Who is Frank talking to, alone here? Obviously, the departing
Old Carter, but it could be to the devil he can’t quite see, but who is there
(or at least, would be there if an attentive director brought him into sight).
The 17th century text was urgently instructive about how we give the
devil access to us, if we blaspheme, or have evil thoughts.

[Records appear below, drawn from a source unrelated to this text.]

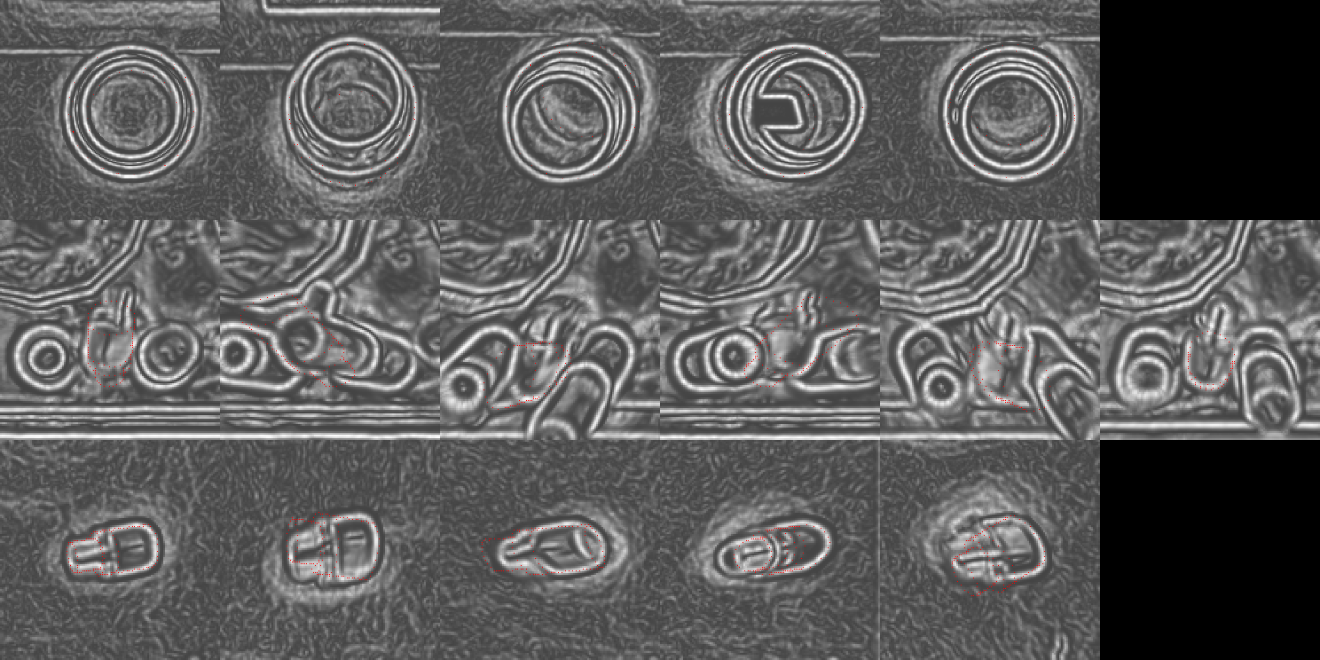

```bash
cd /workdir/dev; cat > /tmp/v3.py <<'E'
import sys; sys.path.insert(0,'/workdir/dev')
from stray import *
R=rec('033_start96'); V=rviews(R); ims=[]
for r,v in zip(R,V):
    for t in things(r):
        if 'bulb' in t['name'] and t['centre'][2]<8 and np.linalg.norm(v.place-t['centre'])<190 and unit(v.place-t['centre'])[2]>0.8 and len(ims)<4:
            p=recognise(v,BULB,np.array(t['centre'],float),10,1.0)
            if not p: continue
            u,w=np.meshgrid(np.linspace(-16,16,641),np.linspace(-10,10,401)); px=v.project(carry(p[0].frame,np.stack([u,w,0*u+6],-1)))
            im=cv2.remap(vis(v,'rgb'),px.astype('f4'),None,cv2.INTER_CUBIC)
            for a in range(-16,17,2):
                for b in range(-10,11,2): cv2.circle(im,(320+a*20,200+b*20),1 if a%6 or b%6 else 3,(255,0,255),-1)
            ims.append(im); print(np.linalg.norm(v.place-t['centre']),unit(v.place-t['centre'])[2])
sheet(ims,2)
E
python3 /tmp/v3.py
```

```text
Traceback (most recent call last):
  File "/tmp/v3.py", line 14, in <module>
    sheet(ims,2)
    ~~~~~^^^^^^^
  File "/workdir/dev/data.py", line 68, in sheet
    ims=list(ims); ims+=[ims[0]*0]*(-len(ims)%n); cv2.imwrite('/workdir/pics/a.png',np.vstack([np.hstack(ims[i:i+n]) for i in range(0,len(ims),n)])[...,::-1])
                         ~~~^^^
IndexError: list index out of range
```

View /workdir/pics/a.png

Did Doran conceive that the play would be more
acceptable to the audience at The Swan if he denied the devil his ‘touch’ on
Frank? There may be some reason to suspect that he ducked out of potentially
difficult moments. I cannot conceive for a moment why Faye Castelow as the
wretched Susan, brought in by her father as a corpse in a coffin, did not, as
the text requires, open her eye to glare accusingly at her murderer, Frank, who
cries out: 'For pities sake, remove her: see, she stares with one broad open eye still in my face.' Did
he not understand it? Did he blench at it? Either explanation is
unsatisfactory. Elizabeth Sawyer, as the play mentions in passing, was
one-eyed. The moment passes from the evil supernatural of Mother Sawyer, to the
dead Susan, now operating in the realm of the good supernatural, like a corpse
bleeding afresh in the presence of the murderer. Interestingly, Liz Crowther as
the mad Anne Radcliffe did in extremis,
see the devil, and that was very effective.

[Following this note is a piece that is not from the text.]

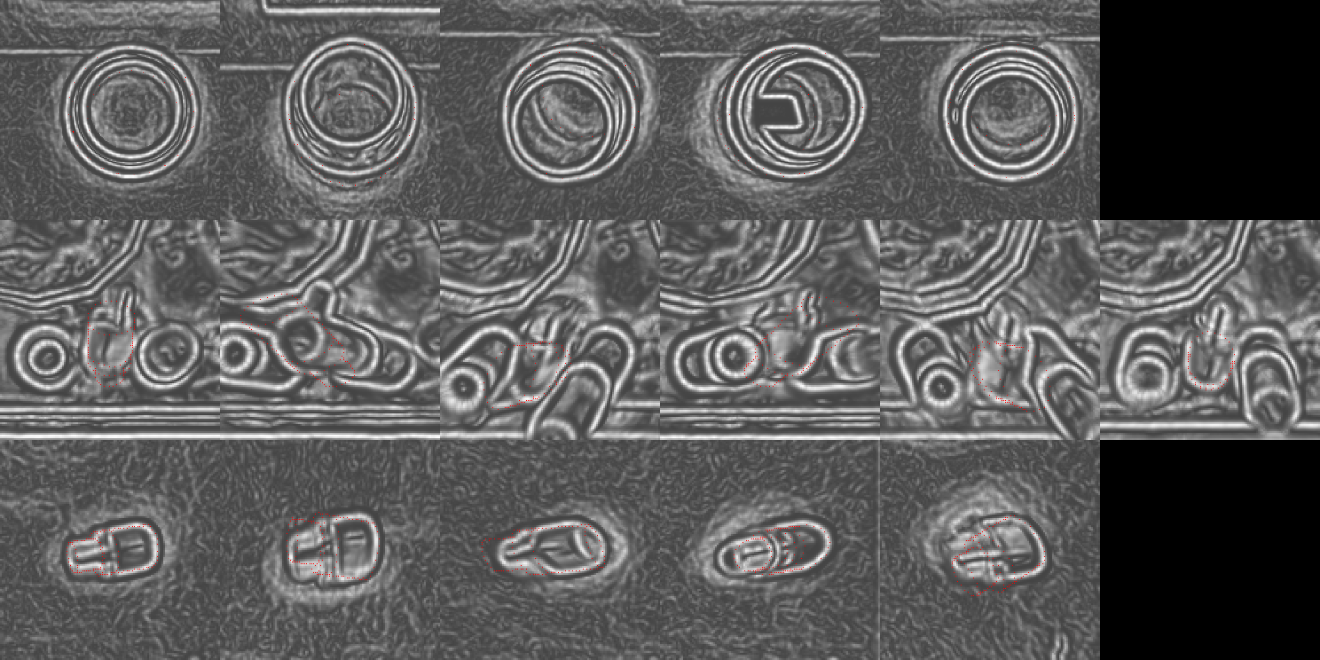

My students were most bemused by the end, unable to
believe the level of forgiveness extended to Frank by Old Carter and the other
villagers. Once again, I had to feel that Eileen Atkins’ Mother Sawyer, going
more or less quietly to her fate, was partly to blame. There wasn’t a strong
enough contrast established between her partial repentance (but actually it is quite
clear admission of insufficient contrition when she says she wishes she still had Tom to help her) and Frank’s lengthy words before
his exit to the gallows. The dramatists overreached, and thought they could
finesse this contrast, and perhaps it did work for the audience in 1621, ever
willing to hear penitent sinners. For us, it’s just another display of Frank’s
glib way with words. The more sincere he tries to sound, the worse he sounds (at least to us).

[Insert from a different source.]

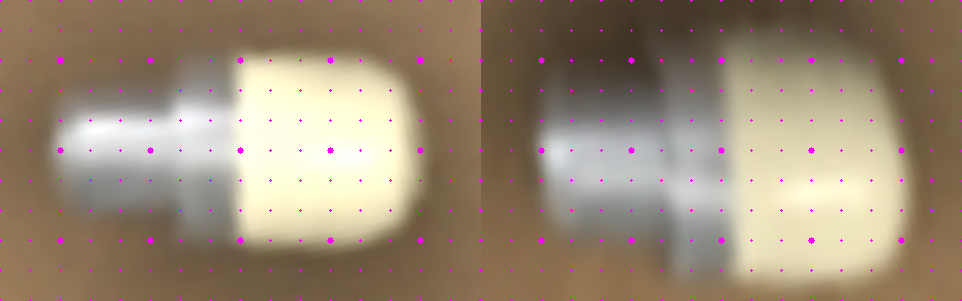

The villagers were all rather clean looking. Come
on now, Old Banks is under demonic compulsion to kiss his cow’s backside every ten
times an hour. Can’t he be a bit a bit mucky-faced as a result? The morris dance
was superb: an adequate sort of dance was going on until Tom and devil dog gets
hold of Old Sawgut’s fiddle, and plays, and then a frenzy descends on all participants
and witnesses to the dance. Cuddy Bank's hobby horse was a horse's skull, as in the witchcraft art of Oostsanen or others up to Jan Svankmajer.
Suitably unchristian looking morris men. |
Dafydd Llyr Thomas could have been tubbier still as Cuddy
Banks, the role Rowley wrote for himself. The scene where Tom assumes the shape
of Kate Carter to lure Cuddy into a pond was surprisingly effective. I think
the actress must have filled her voluminous skirts with a mist of dry ice, she
floated all the way across the apron stage on wreathes of smoke. The final
expository dialogue between Cuddy and Tom was rather wearing. I don’t think it
has to be, but that Jay Simpson was coasting on the strength of how super he
looks, and Daffyd Llyr Thomas was still too much in role as Cuddy. Both
characters are slightly out of their usual parts here, the dog oddly inclined
to reveal, Cuddy more intelligent than usual. I think they could have done that
dialogue with less performance, and greater lucidity and speed.